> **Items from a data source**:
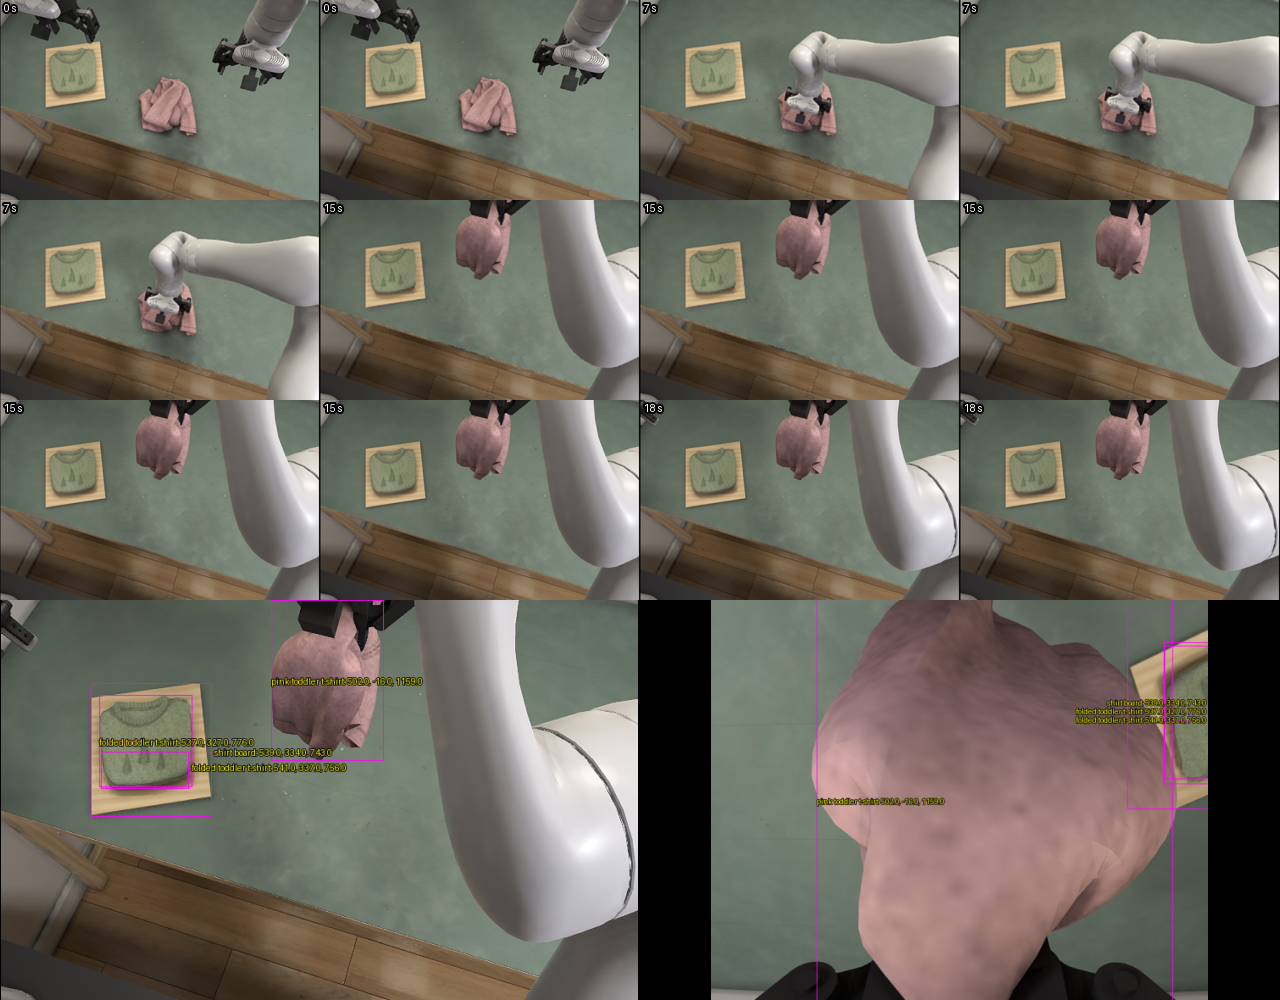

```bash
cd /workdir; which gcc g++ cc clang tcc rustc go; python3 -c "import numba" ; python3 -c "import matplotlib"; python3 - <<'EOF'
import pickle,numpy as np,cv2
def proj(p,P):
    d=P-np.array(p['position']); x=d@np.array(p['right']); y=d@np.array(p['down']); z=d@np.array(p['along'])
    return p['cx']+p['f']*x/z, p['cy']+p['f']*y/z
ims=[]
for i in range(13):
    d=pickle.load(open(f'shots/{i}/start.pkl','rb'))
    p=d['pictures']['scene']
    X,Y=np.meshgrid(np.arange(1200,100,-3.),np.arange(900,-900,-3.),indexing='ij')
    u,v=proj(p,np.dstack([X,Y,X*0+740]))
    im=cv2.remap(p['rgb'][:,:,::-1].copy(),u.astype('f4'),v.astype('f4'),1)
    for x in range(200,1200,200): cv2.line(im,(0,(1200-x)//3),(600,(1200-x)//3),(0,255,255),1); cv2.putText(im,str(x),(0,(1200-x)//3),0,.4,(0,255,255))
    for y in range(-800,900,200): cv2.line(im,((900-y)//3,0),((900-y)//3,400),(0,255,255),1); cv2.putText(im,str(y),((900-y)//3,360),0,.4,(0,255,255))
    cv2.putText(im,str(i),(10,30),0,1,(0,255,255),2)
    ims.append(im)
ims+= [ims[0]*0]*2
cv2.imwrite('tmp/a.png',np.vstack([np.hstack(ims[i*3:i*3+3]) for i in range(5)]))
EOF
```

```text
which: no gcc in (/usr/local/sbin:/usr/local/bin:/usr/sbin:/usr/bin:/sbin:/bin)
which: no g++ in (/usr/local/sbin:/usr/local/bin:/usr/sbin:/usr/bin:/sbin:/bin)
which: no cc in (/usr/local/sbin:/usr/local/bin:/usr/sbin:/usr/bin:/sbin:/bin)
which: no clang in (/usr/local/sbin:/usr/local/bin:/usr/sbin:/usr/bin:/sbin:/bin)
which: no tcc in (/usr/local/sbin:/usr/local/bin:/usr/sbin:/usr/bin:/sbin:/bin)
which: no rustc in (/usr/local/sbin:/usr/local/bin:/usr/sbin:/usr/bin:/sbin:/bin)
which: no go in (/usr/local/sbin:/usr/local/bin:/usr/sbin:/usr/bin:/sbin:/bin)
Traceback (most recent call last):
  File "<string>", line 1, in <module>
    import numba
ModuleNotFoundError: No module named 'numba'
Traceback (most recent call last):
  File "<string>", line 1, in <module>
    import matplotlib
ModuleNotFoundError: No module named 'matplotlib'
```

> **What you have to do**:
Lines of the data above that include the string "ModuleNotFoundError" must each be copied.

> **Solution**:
ModuleNotFoundError: No module named 'numba'
ModuleNotFoundError: No module named 'matplotlib'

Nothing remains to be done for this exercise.